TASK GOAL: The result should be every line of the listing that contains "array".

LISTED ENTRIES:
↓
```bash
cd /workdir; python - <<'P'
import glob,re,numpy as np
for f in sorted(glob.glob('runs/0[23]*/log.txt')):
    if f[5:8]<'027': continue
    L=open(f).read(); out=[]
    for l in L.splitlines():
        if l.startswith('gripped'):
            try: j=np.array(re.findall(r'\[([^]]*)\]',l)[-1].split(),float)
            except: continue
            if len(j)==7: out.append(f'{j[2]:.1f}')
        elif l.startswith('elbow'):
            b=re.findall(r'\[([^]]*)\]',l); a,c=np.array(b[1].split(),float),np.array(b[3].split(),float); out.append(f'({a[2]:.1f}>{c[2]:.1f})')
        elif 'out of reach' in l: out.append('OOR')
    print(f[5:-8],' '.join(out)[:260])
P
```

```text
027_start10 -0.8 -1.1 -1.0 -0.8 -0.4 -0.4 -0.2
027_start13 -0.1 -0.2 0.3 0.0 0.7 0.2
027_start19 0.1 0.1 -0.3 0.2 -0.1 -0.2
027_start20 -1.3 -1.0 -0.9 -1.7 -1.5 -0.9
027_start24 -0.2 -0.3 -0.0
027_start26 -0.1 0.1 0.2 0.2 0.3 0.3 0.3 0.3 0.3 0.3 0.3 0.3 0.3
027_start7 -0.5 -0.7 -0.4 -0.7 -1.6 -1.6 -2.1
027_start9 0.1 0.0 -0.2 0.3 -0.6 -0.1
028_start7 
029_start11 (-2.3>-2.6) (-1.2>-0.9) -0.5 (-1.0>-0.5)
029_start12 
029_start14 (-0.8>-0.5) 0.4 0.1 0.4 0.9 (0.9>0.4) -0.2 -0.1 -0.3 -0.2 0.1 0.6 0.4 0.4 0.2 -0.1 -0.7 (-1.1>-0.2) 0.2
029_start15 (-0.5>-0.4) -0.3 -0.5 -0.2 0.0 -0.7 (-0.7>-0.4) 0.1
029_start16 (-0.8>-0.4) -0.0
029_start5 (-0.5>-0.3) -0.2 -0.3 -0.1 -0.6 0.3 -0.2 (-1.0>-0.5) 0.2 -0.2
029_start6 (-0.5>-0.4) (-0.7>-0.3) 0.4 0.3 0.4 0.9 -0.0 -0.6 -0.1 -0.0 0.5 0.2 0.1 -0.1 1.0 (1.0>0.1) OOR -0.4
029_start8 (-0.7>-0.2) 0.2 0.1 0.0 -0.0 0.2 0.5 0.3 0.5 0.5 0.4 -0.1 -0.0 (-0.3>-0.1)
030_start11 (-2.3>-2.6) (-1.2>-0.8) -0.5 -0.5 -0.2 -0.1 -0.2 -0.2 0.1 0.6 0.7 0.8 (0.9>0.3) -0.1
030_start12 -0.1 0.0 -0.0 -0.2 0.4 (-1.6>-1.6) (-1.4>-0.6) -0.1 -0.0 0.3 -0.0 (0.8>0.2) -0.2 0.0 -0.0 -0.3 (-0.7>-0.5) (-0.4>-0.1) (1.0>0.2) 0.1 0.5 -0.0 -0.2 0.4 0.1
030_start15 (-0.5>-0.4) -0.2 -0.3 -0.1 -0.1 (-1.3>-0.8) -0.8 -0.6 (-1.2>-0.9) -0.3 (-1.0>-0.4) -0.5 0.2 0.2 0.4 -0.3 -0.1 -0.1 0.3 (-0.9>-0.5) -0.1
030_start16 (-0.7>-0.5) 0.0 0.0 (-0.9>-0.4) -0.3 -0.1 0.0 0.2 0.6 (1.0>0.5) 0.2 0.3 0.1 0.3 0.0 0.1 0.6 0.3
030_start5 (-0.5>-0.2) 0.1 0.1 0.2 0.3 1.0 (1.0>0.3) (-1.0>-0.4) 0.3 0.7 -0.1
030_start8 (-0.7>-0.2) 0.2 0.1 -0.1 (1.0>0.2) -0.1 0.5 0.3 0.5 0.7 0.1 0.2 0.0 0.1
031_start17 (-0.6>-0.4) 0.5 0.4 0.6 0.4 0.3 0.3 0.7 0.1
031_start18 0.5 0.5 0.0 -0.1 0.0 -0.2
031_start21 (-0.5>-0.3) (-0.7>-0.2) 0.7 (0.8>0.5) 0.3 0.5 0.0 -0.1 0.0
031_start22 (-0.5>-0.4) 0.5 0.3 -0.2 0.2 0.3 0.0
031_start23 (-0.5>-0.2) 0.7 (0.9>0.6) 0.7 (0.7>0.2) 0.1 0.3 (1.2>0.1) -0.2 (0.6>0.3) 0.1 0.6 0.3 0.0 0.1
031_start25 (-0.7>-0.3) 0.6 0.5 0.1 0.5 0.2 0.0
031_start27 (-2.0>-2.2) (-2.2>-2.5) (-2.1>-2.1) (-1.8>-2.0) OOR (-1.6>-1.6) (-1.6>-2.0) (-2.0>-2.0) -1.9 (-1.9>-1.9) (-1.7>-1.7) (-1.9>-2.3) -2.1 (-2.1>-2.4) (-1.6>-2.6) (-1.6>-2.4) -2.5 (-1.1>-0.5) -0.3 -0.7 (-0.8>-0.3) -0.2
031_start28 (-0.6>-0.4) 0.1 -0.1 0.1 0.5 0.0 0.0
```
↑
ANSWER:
            try: j=np.array(re.findall(r'\[([^]]*)\]',l)[-1].split(),float)
            b=re.findall(r'\[([^]]*)\]',l); a,c=np.array(b[1].split(),float),np.array(b[3].split(),float); out.append(f'({a[2]:.1f}>{c[2]:.1f})')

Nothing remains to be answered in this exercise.